Hollywood always needing a happy ending, Franklin survives, albeit with his gangrenous leg amputated. Our last view of him is in bed in a German hospital recovery ward, a smile breaking out on his face as the windows shatter from the destruction of the guns. He hears the horns of the approaching British fleet wail, thanks that “the job got done,” sparing their lives and those of the men on Kheros.
Brown, the man Mallory lost trust in, was nicknamed “the Butcher of Barcelona” because of his skill with knives during the bloody Spanish Civil War. He admits to hesitation because he’s “tired” and because death has become too close and personal for him: “You shoot a man at 200 yards, he’s just a moving target. You kill a man with a knife … you’re close enough to smell him. I smell them in my sleep.”
Mallory reminds Brown he’s not empowered to “make a private peace” when his “job is to kill enemy soldiers.” When Mallory sidelines him, Brown feels like a walking Franklin: a marginal team player. He later asks “to be part of the team again” and is, giving his life to kill a German soldier who tries to stop Maria (Papas) and him from taking the escape boat that rescues the three team survivors in the final scene.
Even Stavros’ own sense of efficiency and justice changes.
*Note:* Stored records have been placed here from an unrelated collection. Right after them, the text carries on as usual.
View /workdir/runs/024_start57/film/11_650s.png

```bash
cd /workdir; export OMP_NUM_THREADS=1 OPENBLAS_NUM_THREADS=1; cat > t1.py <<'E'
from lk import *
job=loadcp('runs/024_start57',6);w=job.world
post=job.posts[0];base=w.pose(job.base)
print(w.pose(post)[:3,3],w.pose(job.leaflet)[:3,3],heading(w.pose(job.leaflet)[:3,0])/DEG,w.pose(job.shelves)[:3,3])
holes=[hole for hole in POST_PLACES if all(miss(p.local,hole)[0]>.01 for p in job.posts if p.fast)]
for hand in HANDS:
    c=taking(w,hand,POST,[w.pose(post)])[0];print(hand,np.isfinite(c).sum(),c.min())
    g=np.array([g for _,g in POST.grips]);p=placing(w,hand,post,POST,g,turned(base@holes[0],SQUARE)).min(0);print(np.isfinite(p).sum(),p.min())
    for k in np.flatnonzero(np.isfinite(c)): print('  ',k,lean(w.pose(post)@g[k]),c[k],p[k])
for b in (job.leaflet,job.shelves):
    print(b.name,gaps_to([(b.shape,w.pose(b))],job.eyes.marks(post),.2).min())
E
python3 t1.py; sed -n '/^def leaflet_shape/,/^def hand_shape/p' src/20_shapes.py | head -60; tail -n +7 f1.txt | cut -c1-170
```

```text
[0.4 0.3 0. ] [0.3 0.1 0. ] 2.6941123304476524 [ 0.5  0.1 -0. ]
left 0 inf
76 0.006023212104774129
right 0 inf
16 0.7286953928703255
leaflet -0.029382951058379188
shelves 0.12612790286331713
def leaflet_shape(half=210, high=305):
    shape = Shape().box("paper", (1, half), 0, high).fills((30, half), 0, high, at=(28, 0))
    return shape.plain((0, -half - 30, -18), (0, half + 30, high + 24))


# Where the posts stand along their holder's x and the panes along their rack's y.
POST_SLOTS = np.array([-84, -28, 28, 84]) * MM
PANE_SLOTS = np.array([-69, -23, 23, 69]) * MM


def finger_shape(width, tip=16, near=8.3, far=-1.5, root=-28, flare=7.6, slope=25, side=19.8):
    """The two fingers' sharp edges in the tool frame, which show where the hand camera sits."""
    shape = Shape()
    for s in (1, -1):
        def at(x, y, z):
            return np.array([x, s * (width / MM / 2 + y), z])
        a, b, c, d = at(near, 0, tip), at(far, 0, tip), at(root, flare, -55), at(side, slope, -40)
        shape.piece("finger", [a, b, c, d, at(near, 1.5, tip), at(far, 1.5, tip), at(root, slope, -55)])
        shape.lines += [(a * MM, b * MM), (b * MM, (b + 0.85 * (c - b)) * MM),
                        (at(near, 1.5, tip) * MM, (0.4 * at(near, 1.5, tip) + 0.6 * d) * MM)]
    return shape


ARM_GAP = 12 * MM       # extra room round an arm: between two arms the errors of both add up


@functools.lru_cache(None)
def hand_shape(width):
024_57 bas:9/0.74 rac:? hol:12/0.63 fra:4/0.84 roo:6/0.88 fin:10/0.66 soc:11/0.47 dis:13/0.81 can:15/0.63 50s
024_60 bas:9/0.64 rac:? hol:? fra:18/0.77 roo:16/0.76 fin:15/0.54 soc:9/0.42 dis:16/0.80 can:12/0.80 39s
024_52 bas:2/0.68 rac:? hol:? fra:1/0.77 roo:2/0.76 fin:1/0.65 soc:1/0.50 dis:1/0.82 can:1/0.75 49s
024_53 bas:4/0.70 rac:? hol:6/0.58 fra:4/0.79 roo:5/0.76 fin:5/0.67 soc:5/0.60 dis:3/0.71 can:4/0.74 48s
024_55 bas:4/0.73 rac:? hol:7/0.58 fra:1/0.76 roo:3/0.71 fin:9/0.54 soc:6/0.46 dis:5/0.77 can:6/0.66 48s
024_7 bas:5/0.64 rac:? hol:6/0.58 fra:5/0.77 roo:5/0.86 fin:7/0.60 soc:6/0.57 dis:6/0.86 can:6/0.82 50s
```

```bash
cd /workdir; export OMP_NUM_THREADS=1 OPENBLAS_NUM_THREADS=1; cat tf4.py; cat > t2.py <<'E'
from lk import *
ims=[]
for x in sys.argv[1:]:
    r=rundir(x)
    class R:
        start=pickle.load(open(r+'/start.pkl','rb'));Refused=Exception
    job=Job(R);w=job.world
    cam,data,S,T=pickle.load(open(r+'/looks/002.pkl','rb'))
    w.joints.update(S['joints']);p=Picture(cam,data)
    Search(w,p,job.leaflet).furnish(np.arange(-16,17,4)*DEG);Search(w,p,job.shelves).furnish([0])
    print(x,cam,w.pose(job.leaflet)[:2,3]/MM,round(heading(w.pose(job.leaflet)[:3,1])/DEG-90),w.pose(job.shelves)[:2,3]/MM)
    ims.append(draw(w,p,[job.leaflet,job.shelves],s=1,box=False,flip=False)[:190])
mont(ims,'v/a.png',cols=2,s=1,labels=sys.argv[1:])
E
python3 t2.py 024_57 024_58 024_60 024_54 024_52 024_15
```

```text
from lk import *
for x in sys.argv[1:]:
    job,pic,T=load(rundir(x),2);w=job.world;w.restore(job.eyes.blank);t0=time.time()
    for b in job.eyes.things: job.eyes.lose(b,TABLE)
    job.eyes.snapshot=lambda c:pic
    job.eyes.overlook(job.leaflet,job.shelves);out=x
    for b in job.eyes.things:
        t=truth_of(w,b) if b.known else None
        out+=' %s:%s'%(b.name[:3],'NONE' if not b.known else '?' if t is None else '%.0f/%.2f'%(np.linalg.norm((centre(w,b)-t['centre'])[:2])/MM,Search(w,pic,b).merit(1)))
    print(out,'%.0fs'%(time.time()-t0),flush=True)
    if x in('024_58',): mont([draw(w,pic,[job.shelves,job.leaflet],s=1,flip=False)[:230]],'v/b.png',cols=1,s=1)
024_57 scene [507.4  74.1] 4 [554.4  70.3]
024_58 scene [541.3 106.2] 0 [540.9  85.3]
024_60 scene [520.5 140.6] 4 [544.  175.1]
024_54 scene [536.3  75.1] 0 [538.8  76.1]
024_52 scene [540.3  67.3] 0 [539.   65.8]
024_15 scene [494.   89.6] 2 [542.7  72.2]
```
In the film, we learn that he promises someday to kill Mallory for earlier allowing Germans safe conduct to evacuate their wounded, a privilege which they abused to kill Stavros’ wife and children. In the end Stavros is rescued by Mallory and they are reconciled.
Stavros and Maria’s brother, Spyros (Darren), lead diversionary attacks while Mallory and Miller sabotage the guns. Spyros dies when he foolishly steps out to go face-to-face against his previous jailer, Lt. Muesel (played by German actor Walter Gotell), at 50 paces with machine guns. When Maria asks how Spyros died, Stavros’s terse comment shows he understands the paltry fruit of revenge: “He forgot why we came here.”
There are many more strands of right and wrong and life and killing in the film but they all show that, even in the hell of war, respect for the value of life can and must be kept. That argument in Guns deserves our attention and a question: Could a film like that be made today?